When kids self-select for a program (after hours club or program for gifted kids run during school hours) they do not drop out. They all complete a project and stay motivated. About 25% of a class self-select in the first case.

After about 3 terms (3 x 8 x 1.5 hours), they start to get distracted and are looking for new challenges.

Girls seem to enter with lower expectations: lower evaluation of their own skill and a lower value of the usefulness of computers. During the program, their level of engagement is only slightly less than boys, reporting similar levels of satisfaction with the program. Despite this, their drop out rate is high, not re-enrolling for the next program. Peer pressure may be a factor.

In the next program I am running, I have enhanced the GM sprite library with girl friendly flowers, ponies and fairies in pastel shades!

Bill Kerr said...

One of my year 11 girls this semester, who programmed the maths simulation, was a very good programmer - quick, good problem solver, resourceful, prepared to try out different ideas.

However, as her game became became more complex and more bugs arose she became increasingly annoyed and irritated with game maker and made disparaging remarks, "game maker sucks". Nevertheless, when I made suggestions about how to fix the bugs she very quickly did fix them.

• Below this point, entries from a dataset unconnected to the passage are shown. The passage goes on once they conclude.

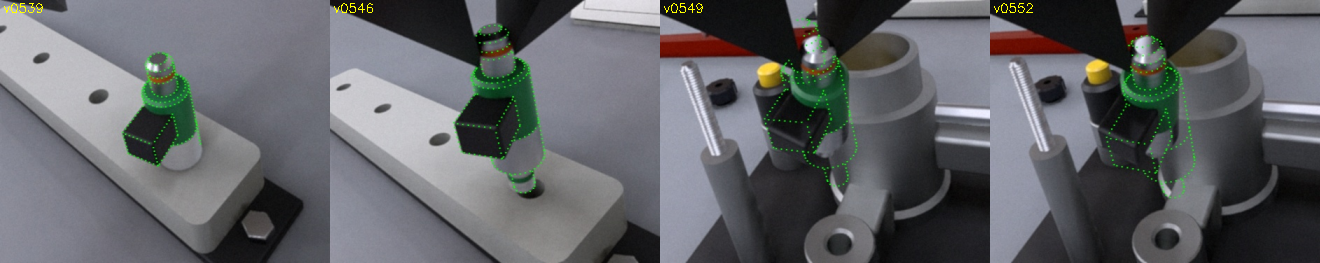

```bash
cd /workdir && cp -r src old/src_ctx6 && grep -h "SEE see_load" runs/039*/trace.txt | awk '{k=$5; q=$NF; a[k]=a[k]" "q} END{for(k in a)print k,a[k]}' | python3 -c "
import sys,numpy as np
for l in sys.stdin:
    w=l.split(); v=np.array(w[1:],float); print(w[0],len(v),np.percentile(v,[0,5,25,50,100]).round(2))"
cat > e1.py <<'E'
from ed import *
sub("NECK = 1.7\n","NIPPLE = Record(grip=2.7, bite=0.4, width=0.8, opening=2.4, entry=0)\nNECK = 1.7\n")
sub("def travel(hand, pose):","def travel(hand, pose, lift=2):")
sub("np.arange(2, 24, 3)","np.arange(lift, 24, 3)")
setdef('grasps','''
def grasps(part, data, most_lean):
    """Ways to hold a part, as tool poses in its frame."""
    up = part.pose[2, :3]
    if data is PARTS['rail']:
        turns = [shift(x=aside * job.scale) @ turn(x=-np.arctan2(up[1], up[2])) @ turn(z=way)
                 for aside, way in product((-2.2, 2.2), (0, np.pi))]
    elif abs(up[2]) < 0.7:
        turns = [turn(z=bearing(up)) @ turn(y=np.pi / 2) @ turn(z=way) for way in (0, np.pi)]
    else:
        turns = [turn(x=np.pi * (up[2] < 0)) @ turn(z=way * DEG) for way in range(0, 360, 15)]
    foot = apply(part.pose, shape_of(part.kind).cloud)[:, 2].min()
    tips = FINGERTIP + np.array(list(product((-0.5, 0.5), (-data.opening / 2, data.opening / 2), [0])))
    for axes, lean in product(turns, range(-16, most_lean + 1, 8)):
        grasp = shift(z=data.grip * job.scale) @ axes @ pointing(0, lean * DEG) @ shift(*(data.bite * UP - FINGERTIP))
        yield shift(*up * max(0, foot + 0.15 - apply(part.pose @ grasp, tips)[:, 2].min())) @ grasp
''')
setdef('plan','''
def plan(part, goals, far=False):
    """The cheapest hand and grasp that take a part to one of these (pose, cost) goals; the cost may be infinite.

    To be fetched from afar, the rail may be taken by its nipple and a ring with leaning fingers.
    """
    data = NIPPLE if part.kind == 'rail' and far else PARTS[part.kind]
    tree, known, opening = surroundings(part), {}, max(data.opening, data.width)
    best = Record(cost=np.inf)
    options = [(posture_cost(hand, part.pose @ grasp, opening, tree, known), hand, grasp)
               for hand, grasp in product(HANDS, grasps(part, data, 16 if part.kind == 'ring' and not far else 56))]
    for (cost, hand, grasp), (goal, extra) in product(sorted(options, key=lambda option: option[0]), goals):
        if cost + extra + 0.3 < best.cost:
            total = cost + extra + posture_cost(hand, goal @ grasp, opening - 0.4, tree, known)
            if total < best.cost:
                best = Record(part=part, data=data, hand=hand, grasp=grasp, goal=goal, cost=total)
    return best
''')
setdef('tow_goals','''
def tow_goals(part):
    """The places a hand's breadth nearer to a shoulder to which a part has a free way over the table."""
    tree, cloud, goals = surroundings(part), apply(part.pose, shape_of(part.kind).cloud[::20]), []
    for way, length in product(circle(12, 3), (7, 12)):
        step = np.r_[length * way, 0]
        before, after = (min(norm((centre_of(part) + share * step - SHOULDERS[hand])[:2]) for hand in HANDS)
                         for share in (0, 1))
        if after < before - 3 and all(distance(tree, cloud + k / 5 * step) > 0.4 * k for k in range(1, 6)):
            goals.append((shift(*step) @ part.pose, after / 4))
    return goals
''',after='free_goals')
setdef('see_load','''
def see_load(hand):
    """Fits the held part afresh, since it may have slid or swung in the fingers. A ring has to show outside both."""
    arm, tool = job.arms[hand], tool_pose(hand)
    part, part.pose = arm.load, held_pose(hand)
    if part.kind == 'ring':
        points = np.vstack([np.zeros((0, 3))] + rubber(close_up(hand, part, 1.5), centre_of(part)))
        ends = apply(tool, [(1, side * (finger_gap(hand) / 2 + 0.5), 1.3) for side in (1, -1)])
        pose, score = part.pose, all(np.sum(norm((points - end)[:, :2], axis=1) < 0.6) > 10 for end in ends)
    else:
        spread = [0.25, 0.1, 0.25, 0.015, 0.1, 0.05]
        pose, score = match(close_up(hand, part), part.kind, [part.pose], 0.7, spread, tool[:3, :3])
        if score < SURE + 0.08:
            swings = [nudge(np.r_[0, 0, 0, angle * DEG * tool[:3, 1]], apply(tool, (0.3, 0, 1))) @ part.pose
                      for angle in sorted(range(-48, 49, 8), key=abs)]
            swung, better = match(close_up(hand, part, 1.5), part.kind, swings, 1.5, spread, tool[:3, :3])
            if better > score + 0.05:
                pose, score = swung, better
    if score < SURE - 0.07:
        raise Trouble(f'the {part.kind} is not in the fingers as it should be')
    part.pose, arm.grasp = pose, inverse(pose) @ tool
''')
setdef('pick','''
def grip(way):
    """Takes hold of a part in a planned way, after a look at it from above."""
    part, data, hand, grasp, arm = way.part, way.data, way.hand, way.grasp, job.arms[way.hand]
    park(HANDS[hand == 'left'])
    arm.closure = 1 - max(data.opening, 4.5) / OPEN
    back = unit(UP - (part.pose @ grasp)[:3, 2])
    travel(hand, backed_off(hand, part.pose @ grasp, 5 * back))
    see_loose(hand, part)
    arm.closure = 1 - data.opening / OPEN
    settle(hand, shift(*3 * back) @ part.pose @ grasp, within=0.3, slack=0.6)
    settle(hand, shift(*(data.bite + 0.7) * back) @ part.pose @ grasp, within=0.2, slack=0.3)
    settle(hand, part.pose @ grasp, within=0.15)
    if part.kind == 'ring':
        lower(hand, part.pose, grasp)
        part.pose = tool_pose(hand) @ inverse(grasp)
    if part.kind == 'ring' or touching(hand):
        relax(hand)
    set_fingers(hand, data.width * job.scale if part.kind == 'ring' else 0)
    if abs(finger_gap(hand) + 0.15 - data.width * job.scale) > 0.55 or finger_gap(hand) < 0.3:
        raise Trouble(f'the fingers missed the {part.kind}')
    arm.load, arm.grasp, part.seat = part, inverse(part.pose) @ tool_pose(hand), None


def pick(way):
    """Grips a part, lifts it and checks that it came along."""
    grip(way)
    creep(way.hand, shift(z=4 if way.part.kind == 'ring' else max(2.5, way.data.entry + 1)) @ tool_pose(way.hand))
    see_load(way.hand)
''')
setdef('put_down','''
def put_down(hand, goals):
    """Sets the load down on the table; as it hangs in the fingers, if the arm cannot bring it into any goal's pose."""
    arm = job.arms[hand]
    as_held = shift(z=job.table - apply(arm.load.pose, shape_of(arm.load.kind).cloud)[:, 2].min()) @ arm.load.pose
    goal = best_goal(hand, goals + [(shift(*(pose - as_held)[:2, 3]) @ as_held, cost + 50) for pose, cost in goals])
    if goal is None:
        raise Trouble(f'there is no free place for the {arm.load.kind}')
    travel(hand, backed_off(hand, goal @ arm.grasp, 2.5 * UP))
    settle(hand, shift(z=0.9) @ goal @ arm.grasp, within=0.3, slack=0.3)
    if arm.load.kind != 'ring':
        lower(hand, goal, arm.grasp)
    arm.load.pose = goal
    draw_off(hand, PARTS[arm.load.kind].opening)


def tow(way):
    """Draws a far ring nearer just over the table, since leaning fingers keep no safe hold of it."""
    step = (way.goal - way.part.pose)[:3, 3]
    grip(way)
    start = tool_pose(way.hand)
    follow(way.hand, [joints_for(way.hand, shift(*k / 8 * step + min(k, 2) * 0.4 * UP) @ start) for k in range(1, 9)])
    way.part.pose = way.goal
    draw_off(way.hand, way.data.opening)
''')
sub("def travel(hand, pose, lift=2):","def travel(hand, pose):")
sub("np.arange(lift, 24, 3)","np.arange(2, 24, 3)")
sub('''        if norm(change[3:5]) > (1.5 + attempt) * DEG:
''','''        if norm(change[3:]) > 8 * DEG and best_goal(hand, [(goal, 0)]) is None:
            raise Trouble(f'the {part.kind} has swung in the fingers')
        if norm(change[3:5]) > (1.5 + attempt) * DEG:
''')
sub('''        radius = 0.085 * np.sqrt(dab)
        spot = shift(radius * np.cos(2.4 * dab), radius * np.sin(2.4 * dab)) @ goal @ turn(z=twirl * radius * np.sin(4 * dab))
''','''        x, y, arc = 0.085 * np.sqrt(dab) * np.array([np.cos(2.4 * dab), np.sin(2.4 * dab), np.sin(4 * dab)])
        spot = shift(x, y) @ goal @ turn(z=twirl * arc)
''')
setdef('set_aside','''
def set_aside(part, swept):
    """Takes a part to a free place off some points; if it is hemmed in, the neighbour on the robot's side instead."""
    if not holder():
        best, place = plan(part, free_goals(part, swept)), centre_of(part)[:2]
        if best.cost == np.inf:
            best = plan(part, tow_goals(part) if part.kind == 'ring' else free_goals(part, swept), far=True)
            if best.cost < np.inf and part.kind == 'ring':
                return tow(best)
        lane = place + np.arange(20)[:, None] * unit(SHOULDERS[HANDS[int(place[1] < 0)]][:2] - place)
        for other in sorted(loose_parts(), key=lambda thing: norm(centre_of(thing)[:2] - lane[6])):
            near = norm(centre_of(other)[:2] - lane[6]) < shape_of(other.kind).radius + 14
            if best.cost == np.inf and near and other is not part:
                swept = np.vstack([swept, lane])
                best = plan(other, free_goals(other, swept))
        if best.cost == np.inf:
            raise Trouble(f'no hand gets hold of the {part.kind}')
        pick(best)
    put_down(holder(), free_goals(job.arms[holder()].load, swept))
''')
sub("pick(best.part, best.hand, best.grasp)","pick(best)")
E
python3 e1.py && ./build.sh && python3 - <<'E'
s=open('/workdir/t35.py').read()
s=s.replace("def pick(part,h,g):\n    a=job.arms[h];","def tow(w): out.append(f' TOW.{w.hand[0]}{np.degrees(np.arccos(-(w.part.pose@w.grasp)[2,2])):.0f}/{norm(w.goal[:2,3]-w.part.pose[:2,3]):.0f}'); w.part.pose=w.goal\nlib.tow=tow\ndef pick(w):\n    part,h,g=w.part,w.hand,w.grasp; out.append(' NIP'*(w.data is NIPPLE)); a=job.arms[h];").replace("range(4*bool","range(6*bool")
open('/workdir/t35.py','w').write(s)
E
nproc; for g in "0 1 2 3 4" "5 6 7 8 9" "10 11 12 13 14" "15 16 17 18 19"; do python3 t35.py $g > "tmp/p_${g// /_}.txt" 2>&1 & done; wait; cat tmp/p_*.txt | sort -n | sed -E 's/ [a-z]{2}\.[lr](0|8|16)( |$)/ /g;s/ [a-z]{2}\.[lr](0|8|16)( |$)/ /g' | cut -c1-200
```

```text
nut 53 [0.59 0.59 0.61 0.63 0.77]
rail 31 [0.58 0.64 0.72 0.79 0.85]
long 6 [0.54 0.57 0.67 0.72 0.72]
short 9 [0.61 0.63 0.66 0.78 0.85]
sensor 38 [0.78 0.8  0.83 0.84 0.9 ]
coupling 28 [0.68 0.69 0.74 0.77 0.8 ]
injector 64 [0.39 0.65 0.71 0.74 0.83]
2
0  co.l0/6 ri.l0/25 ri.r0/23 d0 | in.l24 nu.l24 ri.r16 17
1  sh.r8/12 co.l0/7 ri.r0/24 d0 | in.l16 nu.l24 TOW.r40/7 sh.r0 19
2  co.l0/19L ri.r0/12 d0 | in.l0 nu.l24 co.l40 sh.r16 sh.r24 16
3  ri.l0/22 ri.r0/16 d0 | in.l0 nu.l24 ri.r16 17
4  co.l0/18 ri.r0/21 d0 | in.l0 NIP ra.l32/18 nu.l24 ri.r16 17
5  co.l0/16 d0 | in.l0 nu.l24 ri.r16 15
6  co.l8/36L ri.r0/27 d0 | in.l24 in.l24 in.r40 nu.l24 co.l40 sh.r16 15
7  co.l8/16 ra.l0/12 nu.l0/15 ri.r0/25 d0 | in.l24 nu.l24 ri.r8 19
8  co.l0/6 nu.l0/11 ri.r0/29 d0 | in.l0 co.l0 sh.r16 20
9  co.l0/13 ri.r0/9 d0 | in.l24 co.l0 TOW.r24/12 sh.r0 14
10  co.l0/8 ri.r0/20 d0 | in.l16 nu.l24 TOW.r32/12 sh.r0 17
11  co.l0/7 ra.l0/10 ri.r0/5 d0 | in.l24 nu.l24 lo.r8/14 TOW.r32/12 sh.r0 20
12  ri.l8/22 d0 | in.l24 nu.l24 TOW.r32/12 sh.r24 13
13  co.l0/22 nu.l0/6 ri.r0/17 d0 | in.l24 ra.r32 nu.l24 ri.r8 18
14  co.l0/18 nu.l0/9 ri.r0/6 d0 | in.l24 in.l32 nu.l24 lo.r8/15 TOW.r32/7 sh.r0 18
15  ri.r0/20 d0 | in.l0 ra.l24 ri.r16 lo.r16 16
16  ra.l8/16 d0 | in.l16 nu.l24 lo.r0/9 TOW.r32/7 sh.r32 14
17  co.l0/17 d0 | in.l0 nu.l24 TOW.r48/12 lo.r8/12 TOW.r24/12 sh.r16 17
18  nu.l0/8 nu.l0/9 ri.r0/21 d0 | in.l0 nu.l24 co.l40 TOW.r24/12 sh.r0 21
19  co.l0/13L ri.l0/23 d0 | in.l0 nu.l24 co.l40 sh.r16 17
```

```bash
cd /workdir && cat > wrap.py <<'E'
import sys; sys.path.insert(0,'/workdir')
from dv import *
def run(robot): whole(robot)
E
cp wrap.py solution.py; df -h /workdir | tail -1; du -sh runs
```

She had started blogging on her own (myspace, without my assistance) before last year and has expressed preference for HTML (eg. tweaking HTML in blogger), which she enjoys.

She has decided quite definitely not to do game maker in year 12, even though she definitely has IMO the cognitive skills to become a good programmer. (but not the motivation when it comes to debugging). She plays computer games but doesn't attach high importance to that either.

I think this is more of a pattern for girls than it is for boys. I have boys who will put their hand up for more game maker who have less ability than the girl I am talking about.

A few girls in my class have blogs on myspace (nothing to do with me), this is less common amongst boys.

I tend to think the "girl friendly flowers, ponies and fairies in pastel shades" whilst a worthwhile experiment, won't make much difference to this underlying pattern ;-)

Bill Kerr said...

I just heard Mel Levine on Radio National, author of 'A Mind at a Time'.(follow the link for some good amazon reviews - some of them draw links with Gardner's Multiple Intelligences). He is a very good, humane speaker, his descriptions of individual cases are inspiring. The program will be available at allinthemind in the next few days

He defines 8 specific mind systems:

* attention,
* memory,
* language,
* spatial ordering,
* sequential ordering,
* motor,
* higher thinking,
* and social thinking

Some kids are good at some of these things and bad at others. He says that schools often fail with a "one size fits all" approach.

One of his stories was helping a girl who was v. skilled with language and poor with maths by her making a tape after each maths lesson of what she had learnt, of using her stronger side to access her weaker side

My feedback from students about game programming fits into this approach. That some kids love it, others don't.

I think that's the approach we should take - certainly not one that suggests we have the answer for everyone (to make that point explicit, I'm not suggesting that anyone is advocating that).